Reading the OP again - is it cash or property being inherited?

It’s cash, but as NoRegretsCoyote pointed out, in the worst case scenario, the beneficiary would only lose their pension entitlement temporarily until they used it to buy a home. (There wouldn't be capital acquisitions tax, since the bequest would be under the relevant threshold.)
 
I had forgotten that DSP put their operational manual for the assessment of means online.

It is clear that property owned but not occupied is treated the same as savings:



It later says:


To me it looks like (effectively immediately) the house would become means for the purpose of a means assessment. The location of the funds from the sale wouldn't appear to be material.


Another issue is that any residual from the sale becomes assessed as means too. You might inherit a house worth €500k and the rules encourage you to buy a house worth €500k even if you don't need one.

Assuming you have no other property, one way round this might be to move into the house that is bequeathed for a period.

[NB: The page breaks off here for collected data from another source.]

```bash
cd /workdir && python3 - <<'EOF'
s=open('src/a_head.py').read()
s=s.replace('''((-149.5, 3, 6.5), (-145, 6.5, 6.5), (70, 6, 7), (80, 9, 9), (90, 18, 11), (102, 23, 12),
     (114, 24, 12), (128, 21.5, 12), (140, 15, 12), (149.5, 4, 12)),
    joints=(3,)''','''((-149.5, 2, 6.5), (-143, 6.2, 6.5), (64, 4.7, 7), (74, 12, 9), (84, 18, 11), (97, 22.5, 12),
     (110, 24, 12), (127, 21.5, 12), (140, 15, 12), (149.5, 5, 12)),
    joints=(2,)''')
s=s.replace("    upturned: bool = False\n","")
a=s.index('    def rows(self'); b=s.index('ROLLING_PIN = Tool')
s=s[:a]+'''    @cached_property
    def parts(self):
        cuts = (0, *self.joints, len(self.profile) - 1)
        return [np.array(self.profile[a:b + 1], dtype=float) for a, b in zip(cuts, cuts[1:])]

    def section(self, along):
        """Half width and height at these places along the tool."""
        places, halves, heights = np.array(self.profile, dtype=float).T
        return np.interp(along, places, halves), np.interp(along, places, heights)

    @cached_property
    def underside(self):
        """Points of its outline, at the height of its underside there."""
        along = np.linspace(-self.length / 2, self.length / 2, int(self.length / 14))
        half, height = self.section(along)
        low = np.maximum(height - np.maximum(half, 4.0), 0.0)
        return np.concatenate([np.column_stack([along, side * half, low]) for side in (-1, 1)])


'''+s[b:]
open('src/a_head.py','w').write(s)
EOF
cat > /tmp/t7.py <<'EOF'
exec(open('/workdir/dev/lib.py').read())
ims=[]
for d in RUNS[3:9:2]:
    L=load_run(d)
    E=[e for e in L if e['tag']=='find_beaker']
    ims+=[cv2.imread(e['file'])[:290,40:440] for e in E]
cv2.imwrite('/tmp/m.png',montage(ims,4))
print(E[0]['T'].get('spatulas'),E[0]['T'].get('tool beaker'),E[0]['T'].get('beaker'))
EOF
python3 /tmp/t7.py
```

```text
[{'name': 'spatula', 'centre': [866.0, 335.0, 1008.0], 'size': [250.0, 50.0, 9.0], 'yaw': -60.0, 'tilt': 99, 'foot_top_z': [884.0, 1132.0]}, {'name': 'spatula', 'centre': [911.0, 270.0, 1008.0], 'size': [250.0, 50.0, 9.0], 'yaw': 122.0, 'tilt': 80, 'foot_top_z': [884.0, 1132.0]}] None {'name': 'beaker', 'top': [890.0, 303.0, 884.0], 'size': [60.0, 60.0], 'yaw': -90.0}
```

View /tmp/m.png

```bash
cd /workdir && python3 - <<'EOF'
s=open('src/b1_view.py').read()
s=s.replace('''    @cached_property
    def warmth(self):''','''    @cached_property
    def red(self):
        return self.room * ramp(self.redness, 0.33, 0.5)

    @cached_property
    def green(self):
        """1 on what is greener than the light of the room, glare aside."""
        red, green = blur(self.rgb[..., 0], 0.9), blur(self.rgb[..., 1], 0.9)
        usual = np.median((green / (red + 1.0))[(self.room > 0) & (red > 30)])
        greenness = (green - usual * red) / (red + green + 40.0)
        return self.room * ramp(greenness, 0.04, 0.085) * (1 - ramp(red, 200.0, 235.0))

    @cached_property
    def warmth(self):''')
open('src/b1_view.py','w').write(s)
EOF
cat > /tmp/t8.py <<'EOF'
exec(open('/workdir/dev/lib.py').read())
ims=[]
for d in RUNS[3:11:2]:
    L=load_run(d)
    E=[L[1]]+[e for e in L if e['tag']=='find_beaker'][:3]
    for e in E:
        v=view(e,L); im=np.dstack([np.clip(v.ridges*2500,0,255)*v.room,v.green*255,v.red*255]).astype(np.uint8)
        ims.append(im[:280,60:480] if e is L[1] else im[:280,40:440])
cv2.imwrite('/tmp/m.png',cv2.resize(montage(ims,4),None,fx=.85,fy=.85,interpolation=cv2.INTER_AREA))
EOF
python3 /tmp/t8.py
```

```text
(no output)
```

It then becomes your own home, and any sale proceeds of your own home up to €190,500 are excluded from a means test. So you'd sell for €500k, buy another house for €310k, and the balance of €190k doesn't reduce any means-tested payment.

Thanks, NoRegretsCoyote. That's all very helpful.
 
Simplest thing is to buy a house pronto.

Rather than lose the payment & then have to go through the painful process of re-applying; my approach would be to buy a home with the cash asap.

You can offer to repay the x no of months SW payment after the home is purchased; if there is a significant delay.

In my experience SW are not in the business of making life harder for an already vulnerable person.
 
The Department of Social Protection’s Operational Guidelines on Assessment of Means in Testacy Cases strike me as strange, if my understanding of the passage that NoRegretsCoyote quoted is correct:

“Where a Will has been proved or is in the process of being proven, it should be established whether the estate is to be administered in accordance with the terms of the Will or on the basis of the legal right of the person involved. The means should be assessed accordingly.”

Perhaps I am misreading the passage, but it appears that any capital bequeathed to a person on a means-tested payment is assessed as belonging to that person as soon as the executor applies for a grant of probate—"where a will . . . is in the process of being proven.” (I scanned the online guidelines for further clarification unsuccessfully.) Given that probate in Ireland can take over a year, how is a legatee on a means-tested payment who has no other income supposed to survive while waiting for the probate office to issue the grant, if they become ineligible for the payment they were previously in receipt of, but have not yet received the bequest?